DNA testing would not have been made possible without the scientists who study the Titanic specifically.  They are called Titanicologists, and they set up a project called the Loraine Allison Identification Project.  They used DNA from some of the Kramer family and some from the Allison family.  They found that Kramer was not even remotely close to being a relative of the Allisons.  With the findings of the DNA testing, Loraine Allison remains on the record as the only child from the first and second class to die in the sinking of 1912.

The Allison family lived in Canada and Loraine’s father, Hudson, was a very popular entrepreneur there.  Her mother Bess and seven-month-old brother Trevor were also on the ship.  It is said that Bess had given Trevor to one of her maids right before the ship sank.  Trevor was then taken to a lifeboat while Hudson and Bess continually searched for their son, denying any lifeboat opportunity for themselves.  Hudson’s body was the only one of the family’s to be found.

When Kramer first came forward with the odd story in 1940, she told a radio show that she was saved when her father (Hudson) had put her in a lifeboat with a family friend named Mr. Hyde.  She then told the radio show that Mr. Hyde had taken her to England and raised her as his own before moving to the United States.  She had claimed that Mr.

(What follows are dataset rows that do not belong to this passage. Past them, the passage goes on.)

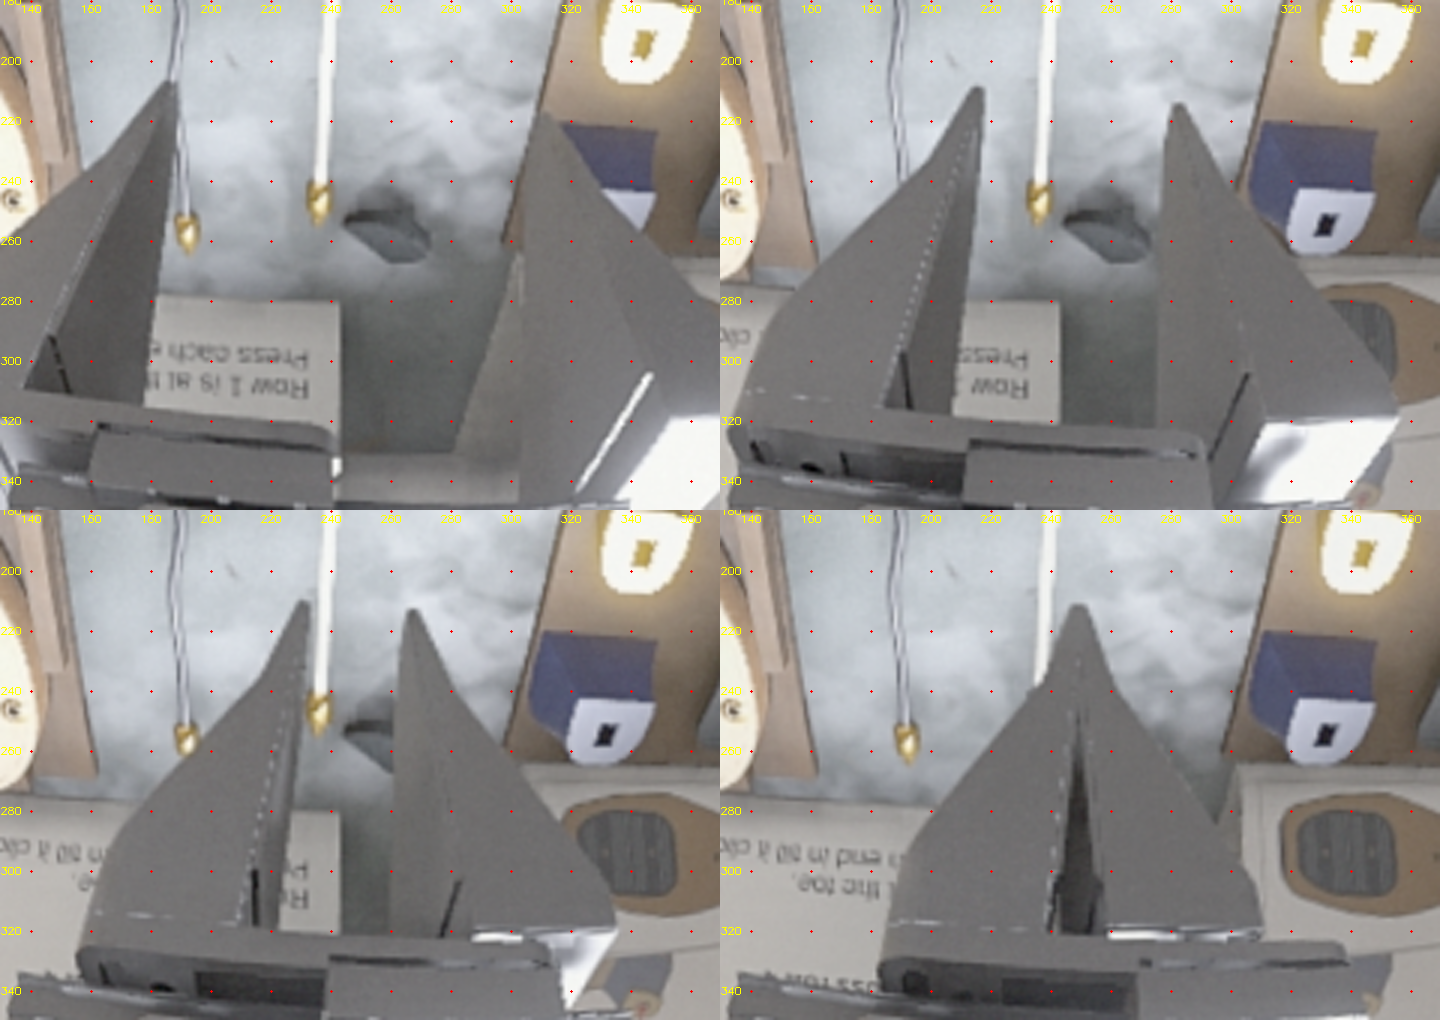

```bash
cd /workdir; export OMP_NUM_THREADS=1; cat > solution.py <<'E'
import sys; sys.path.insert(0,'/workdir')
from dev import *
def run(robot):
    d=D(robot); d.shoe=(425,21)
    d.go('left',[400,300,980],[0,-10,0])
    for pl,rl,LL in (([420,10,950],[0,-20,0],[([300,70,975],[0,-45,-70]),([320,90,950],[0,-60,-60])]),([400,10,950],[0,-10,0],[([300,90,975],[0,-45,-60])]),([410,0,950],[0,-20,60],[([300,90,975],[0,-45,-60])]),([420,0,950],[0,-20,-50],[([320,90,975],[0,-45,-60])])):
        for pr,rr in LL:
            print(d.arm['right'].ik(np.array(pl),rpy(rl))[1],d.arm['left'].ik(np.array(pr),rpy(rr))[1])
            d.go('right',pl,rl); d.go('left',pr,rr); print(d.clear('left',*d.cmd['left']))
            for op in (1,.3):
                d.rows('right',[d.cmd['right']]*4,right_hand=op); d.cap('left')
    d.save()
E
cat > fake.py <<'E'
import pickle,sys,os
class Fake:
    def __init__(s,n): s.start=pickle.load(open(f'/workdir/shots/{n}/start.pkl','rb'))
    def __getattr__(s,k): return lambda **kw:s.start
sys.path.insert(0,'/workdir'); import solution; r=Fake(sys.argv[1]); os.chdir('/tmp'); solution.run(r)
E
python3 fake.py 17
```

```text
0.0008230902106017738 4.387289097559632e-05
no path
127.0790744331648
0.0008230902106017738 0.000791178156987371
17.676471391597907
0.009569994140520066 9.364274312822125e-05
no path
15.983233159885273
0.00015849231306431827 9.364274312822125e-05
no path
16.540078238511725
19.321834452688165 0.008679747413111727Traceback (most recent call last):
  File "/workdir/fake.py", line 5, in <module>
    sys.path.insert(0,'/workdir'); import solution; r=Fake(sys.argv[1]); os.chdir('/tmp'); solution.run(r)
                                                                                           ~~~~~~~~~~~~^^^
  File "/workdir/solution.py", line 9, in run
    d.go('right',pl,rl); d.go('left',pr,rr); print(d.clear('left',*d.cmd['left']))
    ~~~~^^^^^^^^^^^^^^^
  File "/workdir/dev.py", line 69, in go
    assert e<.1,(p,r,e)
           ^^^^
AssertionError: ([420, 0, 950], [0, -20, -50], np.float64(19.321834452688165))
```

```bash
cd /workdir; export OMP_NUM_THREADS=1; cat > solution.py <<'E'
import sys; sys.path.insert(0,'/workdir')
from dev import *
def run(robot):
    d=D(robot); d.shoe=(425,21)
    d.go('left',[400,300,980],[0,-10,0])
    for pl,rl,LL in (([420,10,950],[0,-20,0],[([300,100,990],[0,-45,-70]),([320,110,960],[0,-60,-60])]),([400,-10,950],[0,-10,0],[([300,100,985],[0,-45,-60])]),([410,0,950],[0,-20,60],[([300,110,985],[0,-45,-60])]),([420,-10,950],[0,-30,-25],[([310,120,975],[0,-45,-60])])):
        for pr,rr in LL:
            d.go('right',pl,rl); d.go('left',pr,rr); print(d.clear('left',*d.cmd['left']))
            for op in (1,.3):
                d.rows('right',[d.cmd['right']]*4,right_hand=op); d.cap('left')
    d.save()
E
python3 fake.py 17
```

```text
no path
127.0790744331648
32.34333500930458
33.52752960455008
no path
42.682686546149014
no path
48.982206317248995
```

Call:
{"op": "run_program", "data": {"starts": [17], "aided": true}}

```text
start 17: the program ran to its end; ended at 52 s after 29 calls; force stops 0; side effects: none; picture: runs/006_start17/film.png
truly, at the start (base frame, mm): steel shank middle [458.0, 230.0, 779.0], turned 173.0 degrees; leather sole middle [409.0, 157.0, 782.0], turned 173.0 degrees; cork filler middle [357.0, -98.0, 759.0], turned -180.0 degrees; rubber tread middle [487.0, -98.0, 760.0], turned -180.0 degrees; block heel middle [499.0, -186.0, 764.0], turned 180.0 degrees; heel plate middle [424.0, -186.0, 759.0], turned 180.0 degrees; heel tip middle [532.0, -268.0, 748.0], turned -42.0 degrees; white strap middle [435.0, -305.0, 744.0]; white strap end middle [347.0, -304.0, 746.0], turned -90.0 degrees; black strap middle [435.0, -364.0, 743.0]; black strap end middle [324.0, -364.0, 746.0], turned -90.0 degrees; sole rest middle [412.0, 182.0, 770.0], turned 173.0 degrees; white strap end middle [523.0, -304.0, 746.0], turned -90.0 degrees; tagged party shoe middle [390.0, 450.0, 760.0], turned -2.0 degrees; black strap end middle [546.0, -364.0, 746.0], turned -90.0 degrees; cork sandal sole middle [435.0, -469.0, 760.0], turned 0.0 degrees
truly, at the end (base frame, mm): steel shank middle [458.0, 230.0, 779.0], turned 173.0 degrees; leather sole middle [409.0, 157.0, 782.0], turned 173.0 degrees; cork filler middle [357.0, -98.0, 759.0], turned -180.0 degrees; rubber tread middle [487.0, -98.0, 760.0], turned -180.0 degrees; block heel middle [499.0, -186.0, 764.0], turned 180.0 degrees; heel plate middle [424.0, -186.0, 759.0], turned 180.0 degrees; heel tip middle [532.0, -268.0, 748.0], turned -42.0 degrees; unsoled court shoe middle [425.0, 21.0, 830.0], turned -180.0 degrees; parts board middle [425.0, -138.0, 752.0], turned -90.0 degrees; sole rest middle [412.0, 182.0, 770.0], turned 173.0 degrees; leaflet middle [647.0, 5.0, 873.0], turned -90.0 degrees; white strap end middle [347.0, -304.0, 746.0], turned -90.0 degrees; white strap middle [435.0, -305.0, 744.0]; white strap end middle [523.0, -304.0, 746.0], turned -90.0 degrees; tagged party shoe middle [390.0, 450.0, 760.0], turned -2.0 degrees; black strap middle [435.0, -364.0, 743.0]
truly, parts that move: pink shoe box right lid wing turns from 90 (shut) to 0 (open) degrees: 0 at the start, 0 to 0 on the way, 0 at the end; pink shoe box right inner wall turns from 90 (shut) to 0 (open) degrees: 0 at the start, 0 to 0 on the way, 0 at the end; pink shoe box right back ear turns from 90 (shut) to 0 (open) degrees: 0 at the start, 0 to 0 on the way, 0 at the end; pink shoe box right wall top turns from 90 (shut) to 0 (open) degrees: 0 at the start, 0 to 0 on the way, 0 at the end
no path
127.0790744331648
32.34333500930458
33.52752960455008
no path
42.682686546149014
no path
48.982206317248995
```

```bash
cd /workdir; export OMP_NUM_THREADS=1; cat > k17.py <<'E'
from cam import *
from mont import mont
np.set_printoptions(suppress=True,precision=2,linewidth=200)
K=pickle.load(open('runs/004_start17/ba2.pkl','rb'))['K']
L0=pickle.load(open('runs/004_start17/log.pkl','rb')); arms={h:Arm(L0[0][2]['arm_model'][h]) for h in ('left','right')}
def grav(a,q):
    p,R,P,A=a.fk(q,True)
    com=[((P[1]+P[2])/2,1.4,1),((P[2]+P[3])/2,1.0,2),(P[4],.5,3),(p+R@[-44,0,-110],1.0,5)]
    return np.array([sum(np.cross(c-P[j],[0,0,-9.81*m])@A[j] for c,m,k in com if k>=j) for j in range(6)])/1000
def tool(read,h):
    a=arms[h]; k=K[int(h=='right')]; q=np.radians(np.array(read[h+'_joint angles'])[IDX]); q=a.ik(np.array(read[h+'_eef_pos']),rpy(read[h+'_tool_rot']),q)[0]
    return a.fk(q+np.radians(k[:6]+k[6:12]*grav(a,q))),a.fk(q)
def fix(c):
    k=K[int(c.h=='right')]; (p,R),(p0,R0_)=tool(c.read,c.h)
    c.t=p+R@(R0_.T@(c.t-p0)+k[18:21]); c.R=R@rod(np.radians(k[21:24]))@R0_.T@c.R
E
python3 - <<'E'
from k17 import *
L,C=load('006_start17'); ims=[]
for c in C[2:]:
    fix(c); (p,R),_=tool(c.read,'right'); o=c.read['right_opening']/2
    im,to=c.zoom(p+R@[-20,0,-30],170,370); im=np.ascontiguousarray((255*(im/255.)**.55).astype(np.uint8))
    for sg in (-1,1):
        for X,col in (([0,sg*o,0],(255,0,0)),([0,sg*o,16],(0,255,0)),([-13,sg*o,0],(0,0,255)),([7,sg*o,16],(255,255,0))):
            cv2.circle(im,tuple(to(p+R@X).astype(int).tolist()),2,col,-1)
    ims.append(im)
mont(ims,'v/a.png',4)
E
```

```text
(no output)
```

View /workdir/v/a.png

Hyde told her the real truth about her identity before his death, and also that he had actually been Thomas Andrews, who designed the Titanic and was thought to have died on the ship as well.  As Kramer began getting the attention she wanted, some of the distant relatives of the Allisons believed her.  However, the closer family members weren’t fooled.

In 2012 Kramer’s granddaughter, Debherrina Woods, attempted to reinstate the claim.  Woods tried contacting the Allison family; this spiked some concerning questions and brought in the Allisons’ lawyers to investigate Woods’ claims.  The Allison family ended up putting a restraining order on Woods for trying to scatter Kramer’s ashes on the family plot in Ontario; they also hired extra security when Woods was visiting the area.

After hearing about the issues in Canada, a scientist working with the Titanic, Tracy Oost at the University of Ontario, began intervening.  That is when she decided to take DNA from both families.  Woods declined the test, but her half-sister agreed to the test.  Oost said this was not about proving that Kramer was lying, but to put the litigation to rest so the Allison family could have some closure and not have to worry about legal matters.  She is still curious as to who Helen Kramer really was.

The grandson of Hudson’s brother said that Woods’ half-sister and other relatives were brave for stepping up and offering their DNA.  They did not care about the money; they cared about the Allison family’s well-being.